Let us compare further. Currently, the Privacy Commissioner, in making a public interest determination, is required to give reasons, but under the declaration process that the government wants to put in place neither the Prime Minister nor the Attorney-General are required to give any reasons. All they need to say is that in their opinion this is a matter of national importance or national emergency. Let us draw comparisons with what is unfortunately a growing number of examples in other areas in the Attorney-General’s purview or areas like migration. There is, sadly, a growing number of areas where ministers can just make determinations or declarations, say it is in the public interest or the national interest and not need to give any reasons at all—just simply say: ‘It is because I say so.’ I do not believe, and the Democrats certainly do not believe, that that is adequate protection. The current regime also requires the commissioner to specify a time period for which a public interest declaration is to be in force. Limiting the time is something that the Prime Minister or the Attorney-General is not so adequately obliged to do by the declaration process contained in the legislation before us.

To give another example: another process for addressing emergencies that we currently have in place would begin by leaving the privacy regime and existing protections in place but suspending the effect of sanctions for breaching the privacy provisions—effectively, providing for exceptions in cases of national emergency. This already exists under section 23YUF of the Crimes Act, where the minister has the discretion to determine any situation to be an incident appropriate for the usual sanctions to be suspended. The Bali bombings are a specific example of one such incident. Why is it not possible to utilise these existing sections, which already—and quite reasonably, I might say—allow for part of our laws to be overridden where there is a genuine emergency?

Certainly, some aid organisations which gave evidence to the so-called ‘Big Brother’ inquiry expressed frustration that, following the Bali bombing and tsunami incidents, some organisations were still reluctant to disclose details of names, dates, actions and personal details of individuals, and this occasionally added to the difficulties in tracking down and assisting victims and their families. It should be emphasised that there were a lot of much larger difficulties that also impeded that important task. It must be emphasised that these incidents were of an enormous magnitude and a relatively uncommon type. The appropriate and proportional response is to allow limited circumstances for departure from our privacy regime for such uncommon and limited situations.

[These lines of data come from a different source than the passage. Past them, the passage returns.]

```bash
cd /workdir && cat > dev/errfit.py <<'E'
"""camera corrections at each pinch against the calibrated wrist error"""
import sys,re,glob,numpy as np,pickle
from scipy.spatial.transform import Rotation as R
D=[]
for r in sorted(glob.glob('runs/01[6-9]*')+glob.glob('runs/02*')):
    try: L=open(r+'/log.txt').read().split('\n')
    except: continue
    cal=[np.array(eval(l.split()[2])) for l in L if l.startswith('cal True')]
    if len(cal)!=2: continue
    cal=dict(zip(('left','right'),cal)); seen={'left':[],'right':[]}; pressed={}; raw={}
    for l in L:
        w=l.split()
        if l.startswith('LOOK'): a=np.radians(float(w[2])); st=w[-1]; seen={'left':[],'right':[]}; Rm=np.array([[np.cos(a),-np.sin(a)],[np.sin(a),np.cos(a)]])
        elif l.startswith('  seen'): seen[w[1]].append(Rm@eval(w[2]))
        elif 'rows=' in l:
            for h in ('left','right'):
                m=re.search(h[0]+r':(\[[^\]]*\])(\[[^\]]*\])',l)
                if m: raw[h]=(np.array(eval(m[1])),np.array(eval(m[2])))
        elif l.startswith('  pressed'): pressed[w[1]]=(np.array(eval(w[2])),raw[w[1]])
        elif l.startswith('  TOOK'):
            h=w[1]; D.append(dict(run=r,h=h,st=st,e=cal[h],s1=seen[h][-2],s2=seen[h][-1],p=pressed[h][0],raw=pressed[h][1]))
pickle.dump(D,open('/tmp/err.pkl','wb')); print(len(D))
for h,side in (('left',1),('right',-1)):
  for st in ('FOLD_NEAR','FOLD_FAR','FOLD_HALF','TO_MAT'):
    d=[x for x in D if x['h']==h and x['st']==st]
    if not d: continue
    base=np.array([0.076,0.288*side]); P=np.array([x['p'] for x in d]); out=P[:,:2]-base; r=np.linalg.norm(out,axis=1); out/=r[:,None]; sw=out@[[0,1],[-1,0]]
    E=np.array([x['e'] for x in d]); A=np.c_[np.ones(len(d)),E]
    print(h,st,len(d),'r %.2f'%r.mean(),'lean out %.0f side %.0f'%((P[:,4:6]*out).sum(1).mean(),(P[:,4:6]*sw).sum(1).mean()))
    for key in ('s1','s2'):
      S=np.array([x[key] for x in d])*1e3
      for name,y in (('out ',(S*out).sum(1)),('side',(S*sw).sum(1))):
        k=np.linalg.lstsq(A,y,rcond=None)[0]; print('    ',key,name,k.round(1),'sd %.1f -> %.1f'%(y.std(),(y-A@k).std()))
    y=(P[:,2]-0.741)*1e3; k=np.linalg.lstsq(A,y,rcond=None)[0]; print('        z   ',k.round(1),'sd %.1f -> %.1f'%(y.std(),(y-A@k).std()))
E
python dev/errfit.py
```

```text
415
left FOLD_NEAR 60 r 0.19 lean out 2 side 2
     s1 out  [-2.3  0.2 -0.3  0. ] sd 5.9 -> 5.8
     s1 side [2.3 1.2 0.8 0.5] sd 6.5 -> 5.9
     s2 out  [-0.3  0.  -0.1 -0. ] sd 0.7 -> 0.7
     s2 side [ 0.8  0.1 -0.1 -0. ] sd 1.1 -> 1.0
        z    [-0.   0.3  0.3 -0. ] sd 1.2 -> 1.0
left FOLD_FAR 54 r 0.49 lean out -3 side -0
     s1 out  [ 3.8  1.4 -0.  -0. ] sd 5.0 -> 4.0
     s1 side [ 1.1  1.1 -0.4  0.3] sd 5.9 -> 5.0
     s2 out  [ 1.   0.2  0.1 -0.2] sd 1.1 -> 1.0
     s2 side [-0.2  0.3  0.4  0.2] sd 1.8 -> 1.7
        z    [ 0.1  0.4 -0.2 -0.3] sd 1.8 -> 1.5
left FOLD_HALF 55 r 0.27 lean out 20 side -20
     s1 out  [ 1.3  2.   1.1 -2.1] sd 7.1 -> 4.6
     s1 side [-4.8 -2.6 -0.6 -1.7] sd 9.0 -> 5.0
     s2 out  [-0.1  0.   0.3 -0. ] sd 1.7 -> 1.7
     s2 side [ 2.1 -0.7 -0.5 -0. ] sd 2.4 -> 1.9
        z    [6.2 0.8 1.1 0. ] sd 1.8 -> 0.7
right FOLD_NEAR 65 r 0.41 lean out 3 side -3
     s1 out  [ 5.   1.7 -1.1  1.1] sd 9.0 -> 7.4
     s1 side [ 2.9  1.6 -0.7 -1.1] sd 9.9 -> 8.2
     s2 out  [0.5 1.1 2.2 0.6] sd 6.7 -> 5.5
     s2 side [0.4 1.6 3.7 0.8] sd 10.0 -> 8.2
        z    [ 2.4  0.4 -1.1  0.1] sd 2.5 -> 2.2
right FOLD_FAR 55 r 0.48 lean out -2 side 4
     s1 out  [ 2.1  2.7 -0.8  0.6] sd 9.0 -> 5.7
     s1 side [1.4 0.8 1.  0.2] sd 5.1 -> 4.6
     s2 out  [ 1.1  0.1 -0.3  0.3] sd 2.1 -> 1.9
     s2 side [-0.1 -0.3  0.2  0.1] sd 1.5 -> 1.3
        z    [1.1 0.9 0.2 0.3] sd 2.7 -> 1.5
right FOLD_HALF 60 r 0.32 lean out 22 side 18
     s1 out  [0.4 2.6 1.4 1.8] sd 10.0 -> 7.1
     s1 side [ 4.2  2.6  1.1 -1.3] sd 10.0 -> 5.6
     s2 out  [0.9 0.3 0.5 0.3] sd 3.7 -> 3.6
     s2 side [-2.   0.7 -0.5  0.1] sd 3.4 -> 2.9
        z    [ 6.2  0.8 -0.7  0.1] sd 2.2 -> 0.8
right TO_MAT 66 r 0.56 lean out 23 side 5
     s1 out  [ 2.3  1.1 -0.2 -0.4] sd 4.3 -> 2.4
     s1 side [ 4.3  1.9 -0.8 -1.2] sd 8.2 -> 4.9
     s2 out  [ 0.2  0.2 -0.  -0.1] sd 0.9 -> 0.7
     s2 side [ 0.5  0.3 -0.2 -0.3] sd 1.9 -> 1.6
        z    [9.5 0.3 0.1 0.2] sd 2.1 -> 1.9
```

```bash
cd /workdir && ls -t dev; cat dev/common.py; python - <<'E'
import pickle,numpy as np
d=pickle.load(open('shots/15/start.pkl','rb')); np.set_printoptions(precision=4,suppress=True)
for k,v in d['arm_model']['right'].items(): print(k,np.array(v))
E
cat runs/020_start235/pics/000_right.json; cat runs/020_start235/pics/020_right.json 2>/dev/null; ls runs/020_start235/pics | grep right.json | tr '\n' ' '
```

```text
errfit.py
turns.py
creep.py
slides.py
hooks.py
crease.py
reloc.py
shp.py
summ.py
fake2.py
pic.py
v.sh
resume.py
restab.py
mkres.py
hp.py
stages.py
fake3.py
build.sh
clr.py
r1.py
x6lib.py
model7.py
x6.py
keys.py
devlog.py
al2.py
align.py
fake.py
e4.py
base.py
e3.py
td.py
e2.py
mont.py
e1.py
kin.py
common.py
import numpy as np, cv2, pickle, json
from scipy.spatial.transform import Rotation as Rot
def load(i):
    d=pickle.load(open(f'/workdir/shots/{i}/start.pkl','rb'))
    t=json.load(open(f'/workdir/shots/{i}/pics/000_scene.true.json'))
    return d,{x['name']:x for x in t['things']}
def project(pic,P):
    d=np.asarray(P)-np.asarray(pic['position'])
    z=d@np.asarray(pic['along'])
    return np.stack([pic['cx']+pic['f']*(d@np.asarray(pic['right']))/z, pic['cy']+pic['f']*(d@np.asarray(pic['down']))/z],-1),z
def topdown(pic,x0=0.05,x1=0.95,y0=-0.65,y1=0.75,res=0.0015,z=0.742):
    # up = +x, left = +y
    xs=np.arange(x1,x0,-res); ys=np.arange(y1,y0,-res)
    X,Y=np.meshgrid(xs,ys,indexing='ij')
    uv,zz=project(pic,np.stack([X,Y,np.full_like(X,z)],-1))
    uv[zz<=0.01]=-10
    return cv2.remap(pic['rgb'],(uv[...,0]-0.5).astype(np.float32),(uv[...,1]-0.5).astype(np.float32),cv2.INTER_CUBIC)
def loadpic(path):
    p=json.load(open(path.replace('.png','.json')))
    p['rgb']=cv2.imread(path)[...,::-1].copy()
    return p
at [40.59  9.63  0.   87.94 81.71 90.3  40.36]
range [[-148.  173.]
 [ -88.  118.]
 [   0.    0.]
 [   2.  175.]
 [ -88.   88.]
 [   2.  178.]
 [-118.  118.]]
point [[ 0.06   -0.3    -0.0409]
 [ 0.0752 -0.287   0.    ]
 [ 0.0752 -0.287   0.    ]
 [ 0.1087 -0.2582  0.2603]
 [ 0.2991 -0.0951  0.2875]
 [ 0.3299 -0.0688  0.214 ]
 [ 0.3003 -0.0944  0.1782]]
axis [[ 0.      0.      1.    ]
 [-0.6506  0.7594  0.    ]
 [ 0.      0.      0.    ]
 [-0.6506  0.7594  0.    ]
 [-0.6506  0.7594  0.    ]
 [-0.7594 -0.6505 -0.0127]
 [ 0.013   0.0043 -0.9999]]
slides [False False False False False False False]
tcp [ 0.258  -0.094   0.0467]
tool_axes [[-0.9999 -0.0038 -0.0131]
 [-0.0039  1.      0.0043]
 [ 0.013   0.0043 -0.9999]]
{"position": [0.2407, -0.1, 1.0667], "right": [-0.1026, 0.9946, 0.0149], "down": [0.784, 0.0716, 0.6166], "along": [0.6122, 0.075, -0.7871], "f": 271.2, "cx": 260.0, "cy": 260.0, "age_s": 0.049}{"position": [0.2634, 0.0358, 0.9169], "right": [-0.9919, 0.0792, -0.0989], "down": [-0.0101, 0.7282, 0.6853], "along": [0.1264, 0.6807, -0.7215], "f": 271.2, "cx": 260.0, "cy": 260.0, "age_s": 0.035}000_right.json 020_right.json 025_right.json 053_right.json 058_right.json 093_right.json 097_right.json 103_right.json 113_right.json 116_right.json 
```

I do not believe that the departures contained in this legislation are very limited at all. I think they are quite disproportionate. The government’s bill will insert a whole new part into the Privacy Act, a whole new regime that can be implemented in place of our current regime at the stroke of a pen. The bill before us will allow emergencies to be declared in any type of situation that the Prime Minister or Attorney-General considers to be of national significance. The lack of definition or constraints around that do cause concern. It is worth noting that the government has explicitly included the words ‘assisting with law enforcement’ as a single legitimate permitted purpose for the purposes of such a declaration. How convenient it is for the government to be able to dispense with all manner of privacy protection for individuals when enforcing the law following a disruption that the government considers significant.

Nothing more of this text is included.